社会保険庁の「偽装」の続報
●読売新聞の社説に、社会保険庁の不祥事は民間出身の長官のせいではないという記事が出た。
リンク: 5月31日付・読売社説(2) : 社説・コラム : YOMIURI ONLINE(読売新聞) [社保庁不祥事]「村瀬路線の否定は筋違いだ」 .
●問題は現場の役人である。そもそも社会保険庁は組織として緩みきっていたわけであって、村瀬長官を辞めさせて一番喜ぶのは、社会保険庁の官僚である、とのこと。なるほど。
●自民党も「長官に責任はない。悪いのは現場」とのコメントを出している。
●ここ数年、政治家が責任をとって辞任するということが、めっきり減った。いろいろと言い訳をして(または唖然とするような開き直りで)、その職に留まる。これが最近のトレンド。だから、こういう社説やコメントが出ても驚かない。
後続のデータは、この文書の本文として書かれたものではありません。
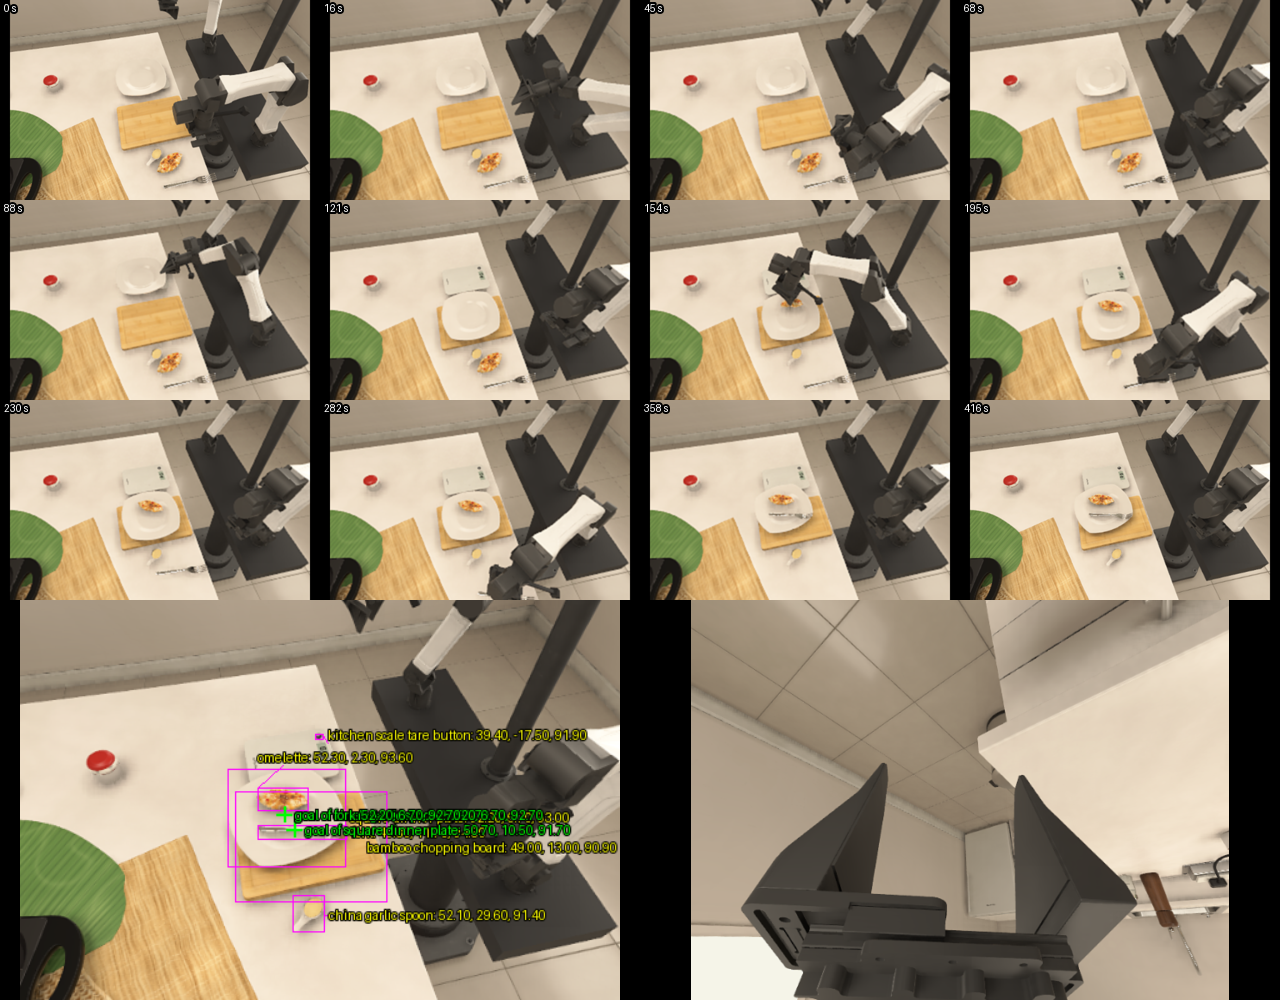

●社会保険庁をはじめ、多くの役人が「公的な」仕事を私的に行ってきた。その弊害は大きかった。しかし、それを正すために「成果主義」に頼るのは、本当に正しいのか。公的な仕事と成果主義(それは市場原理主義の論理である)とのバランスを考えることが、軽視されているのではないか。
●ところで、例の共謀罪からすれば、社保庁長官は「大規模な不正に関して事前の謀りごとをしていた」とされたりして。でも大丈夫、われらが社保庁は「組織的な犯罪集団」ではありません。